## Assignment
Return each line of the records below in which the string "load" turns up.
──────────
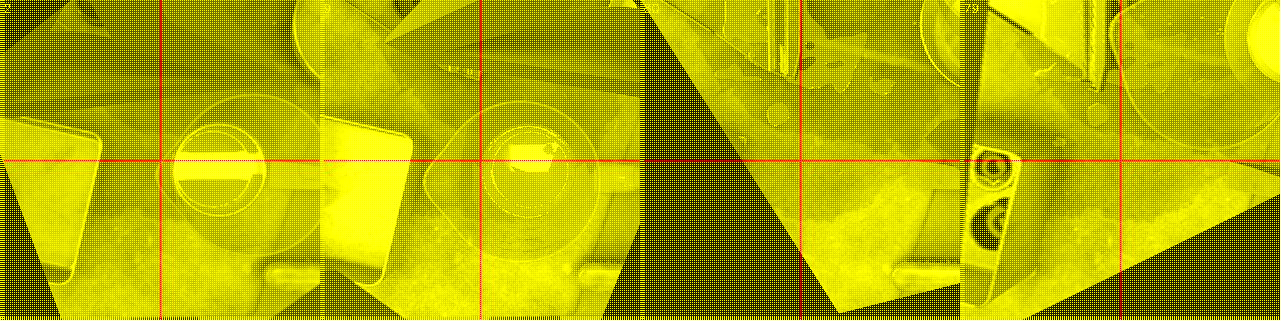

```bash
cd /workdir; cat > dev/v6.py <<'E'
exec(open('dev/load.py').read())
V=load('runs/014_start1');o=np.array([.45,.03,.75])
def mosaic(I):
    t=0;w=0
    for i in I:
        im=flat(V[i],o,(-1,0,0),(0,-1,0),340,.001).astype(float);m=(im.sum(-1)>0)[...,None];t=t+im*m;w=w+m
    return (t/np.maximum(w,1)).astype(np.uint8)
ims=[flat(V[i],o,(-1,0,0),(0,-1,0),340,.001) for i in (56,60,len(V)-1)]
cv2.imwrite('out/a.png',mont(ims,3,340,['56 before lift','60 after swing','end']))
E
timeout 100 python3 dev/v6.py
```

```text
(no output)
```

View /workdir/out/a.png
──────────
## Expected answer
exec(open('dev/load.py').read())
V=load('runs/014_start1');o=np.array([.45,.03,.75])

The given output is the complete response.